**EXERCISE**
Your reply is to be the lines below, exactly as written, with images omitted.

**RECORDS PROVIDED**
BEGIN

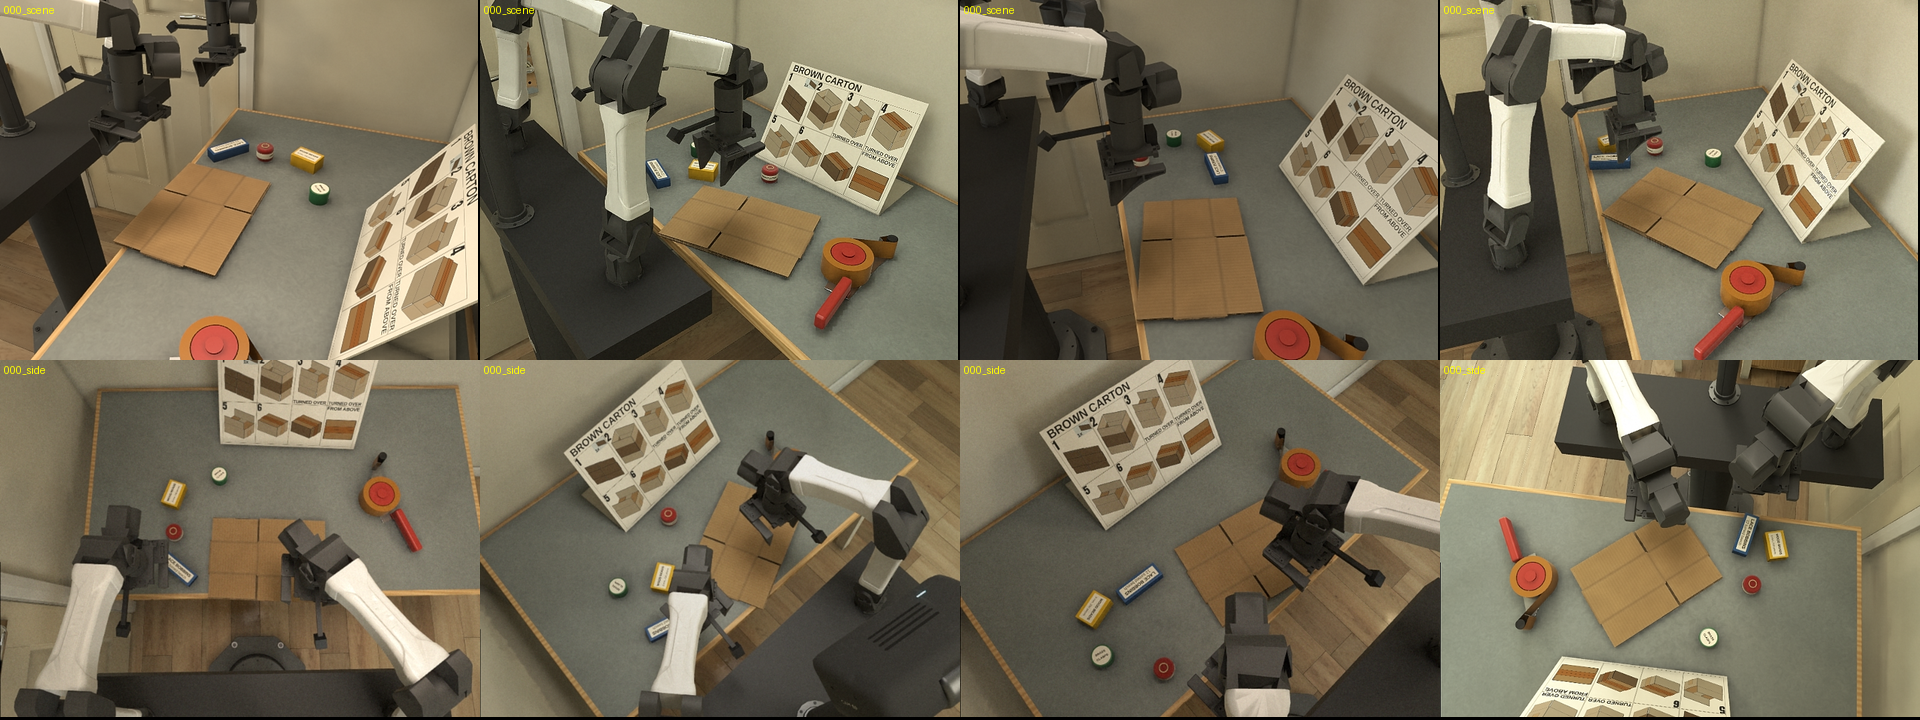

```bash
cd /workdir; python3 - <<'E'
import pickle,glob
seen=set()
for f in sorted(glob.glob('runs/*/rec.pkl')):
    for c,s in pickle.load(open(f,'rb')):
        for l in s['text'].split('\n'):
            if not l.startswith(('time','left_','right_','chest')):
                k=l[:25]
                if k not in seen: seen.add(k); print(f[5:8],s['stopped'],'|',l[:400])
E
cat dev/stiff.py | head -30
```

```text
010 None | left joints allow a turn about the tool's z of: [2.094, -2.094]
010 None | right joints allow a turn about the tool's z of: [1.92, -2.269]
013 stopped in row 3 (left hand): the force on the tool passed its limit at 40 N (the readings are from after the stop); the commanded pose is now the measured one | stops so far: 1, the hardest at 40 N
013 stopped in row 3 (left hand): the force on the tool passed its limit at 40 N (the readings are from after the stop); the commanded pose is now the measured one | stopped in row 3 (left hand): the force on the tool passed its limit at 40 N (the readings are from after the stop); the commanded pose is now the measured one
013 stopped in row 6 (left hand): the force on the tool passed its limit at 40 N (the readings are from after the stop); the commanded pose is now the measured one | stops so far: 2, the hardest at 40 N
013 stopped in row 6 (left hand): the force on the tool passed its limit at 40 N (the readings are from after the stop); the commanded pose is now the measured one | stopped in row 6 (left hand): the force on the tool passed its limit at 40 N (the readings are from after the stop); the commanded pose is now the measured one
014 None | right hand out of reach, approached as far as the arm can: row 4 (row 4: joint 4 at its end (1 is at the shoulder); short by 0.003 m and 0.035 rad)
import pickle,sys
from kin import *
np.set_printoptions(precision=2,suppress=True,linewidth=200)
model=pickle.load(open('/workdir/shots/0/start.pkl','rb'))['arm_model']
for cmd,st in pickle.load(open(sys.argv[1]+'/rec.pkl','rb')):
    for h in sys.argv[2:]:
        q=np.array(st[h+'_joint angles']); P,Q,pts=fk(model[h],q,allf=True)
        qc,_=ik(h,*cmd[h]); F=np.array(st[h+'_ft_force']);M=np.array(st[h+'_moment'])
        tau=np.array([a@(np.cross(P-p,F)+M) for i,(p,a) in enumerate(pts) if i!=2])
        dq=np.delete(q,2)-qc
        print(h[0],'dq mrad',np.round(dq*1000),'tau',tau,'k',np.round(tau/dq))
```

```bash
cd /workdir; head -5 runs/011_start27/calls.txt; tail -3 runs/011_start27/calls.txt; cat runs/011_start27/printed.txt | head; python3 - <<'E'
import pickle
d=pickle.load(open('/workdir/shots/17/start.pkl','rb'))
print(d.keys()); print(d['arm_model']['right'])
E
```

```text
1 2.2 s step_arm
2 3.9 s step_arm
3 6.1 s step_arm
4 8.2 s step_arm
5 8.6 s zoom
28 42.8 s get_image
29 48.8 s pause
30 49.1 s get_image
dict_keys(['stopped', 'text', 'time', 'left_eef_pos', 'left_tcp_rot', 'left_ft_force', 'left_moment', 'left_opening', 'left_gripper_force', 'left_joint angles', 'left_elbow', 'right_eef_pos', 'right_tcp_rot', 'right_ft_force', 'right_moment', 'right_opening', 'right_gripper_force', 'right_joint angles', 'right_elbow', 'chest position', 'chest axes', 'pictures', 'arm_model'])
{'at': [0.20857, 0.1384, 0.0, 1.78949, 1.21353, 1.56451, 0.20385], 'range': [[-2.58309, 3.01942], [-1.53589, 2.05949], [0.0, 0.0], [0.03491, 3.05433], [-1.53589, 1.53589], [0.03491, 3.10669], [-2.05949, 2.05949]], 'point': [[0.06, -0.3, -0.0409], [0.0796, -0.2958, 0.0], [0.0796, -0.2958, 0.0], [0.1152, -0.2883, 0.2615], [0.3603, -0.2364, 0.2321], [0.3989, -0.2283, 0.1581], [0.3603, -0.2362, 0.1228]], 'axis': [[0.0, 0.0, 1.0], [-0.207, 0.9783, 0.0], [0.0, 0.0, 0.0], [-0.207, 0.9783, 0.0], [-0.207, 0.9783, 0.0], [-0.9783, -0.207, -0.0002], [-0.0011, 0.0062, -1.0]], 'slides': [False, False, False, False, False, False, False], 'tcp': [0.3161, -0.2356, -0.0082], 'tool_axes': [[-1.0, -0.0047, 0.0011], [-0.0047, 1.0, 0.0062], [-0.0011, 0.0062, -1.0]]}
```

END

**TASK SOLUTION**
```bash
cd /workdir; python3 - <<'E'
import pickle,glob
seen=set()
for f in sorted(glob.glob('runs/*/rec.pkl')):
    for c,s in pickle.load(open(f,'rb')):
        for l in s['text'].split('\n'):
            if not l.startswith(('time','left_','right_','chest')):
                k=l[:25]
                if k not in seen: seen.add(k); print(f[5:8],s['stopped'],'|',l[:400])
E
cat dev/stiff.py | head -30
```

```text
010 None | left joints allow a turn about the tool's z of: [2.094, -2.094]
010 None | right joints allow a turn about the tool's z of: [1.92, -2.269]
013 stopped in row 3 (left hand): the force on the tool passed its limit at 40 N (the readings are from after the stop); the commanded pose is now the measured one | stops so far: 1, the hardest at 40 N
013 stopped in row 3 (left hand): the force on the tool passed its limit at 40 N (the readings are from after the stop); the commanded pose is now the measured one | stopped in row 3 (left hand): the force on the tool passed its limit at 40 N (the readings are from after the stop); the commanded pose is now the measured one
013 stopped in row 6 (left hand): the force on the tool passed its limit at 40 N (the readings are from after the stop); the commanded pose is now the measured one | stops so far: 2, the hardest at 40 N
013 stopped in row 6 (left hand): the force on the tool passed its limit at 40 N (the readings are from after the stop); the commanded pose is now the measured one | stopped in row 6 (left hand): the force on the tool passed its limit at 40 N (the readings are from after the stop); the commanded pose is now the measured one
014 None | right hand out of reach, approached as far as the arm can: row 4 (row 4: joint 4 at its end (1 is at the shoulder); short by 0.003 m and 0.035 rad)
import pickle,sys
from kin import *
np.set_printoptions(precision=2,suppress=True,linewidth=200)
model=pickle.load(open('/workdir/shots/0/start.pkl','rb'))['arm_model']
for cmd,st in pickle.load(open(sys.argv[1]+'/rec.pkl','rb')):
    for h in sys.argv[2:]:
        q=np.array(st[h+'_joint angles']); P,Q,pts=fk(model[h],q,allf=True)
        qc,_=ik(h,*cmd[h]); F=np.array(st[h+'_ft_force']);M=np.array(st[h+'_moment'])
        tau=np.array([a@(np.cross(P-p,F)+M) for i,(p,a) in enumerate(pts) if i!=2])
        dq=np.delete(q,2)-qc
        print(h[0],'dq mrad',np.round(dq*1000),'tau',tau,'k',np.round(tau/dq))
```

```bash
cd /workdir; head -5 runs/011_start27/calls.txt; tail -3 runs/011_start27/calls.txt; cat runs/011_start27/printed.txt | head; python3 - <<'E'
import pickle
d=pickle.load(open('/workdir/shots/17/start.pkl','rb'))
print(d.keys()); print(d['arm_model']['right'])
E
```

```text
1 2.2 s step_arm
2 3.9 s step_arm
3 6.1 s step_arm
4 8.2 s step_arm
5 8.6 s zoom
28 42.8 s get_image
29 48.8 s pause
30 49.1 s get_image
dict_keys(['stopped', 'text', 'time', 'left_eef_pos', 'left_tcp_rot', 'left_ft_force', 'left_moment', 'left_opening', 'left_gripper_force', 'left_joint angles', 'left_elbow', 'right_eef_pos', 'right_tcp_rot', 'right_ft_force', 'right_moment', 'right_opening', 'right_gripper_force', 'right_joint angles', 'right_elbow', 'chest position', 'chest axes', 'pictures', 'arm_model'])
{'at': [0.20857, 0.1384, 0.0, 1.78949, 1.21353, 1.56451, 0.20385], 'range': [[-2.58309, 3.01942], [-1.53589, 2.05949], [0.0, 0.0], [0.03491, 3.05433], [-1.53589, 1.53589], [0.03491, 3.10669], [-2.05949, 2.05949]], 'point': [[0.06, -0.3, -0.0409], [0.0796, -0.2958, 0.0], [0.0796, -0.2958, 0.0], [0.1152, -0.2883, 0.2615], [0.3603, -0.2364, 0.2321], [0.3989, -0.2283, 0.1581], [0.3603, -0.2362, 0.1228]], 'axis': [[0.0, 0.0, 1.0], [-0.207, 0.9783, 0.0], [0.0, 0.0, 0.0], [-0.207, 0.9783, 0.0], [-0.207, 0.9783, 0.0], [-0.9783, -0.207, -0.0002], [-0.0011, 0.0062, -1.0]], 'slides': [False, False, False, False, False, False, False], 'tcp': [0.3161, -0.2356, -0.0082], 'tool_axes': [[-1.0, -0.0047, 0.0011], [-0.0047, 1.0, 0.0062], [-0.0011, 0.0062, -1.0]]}
```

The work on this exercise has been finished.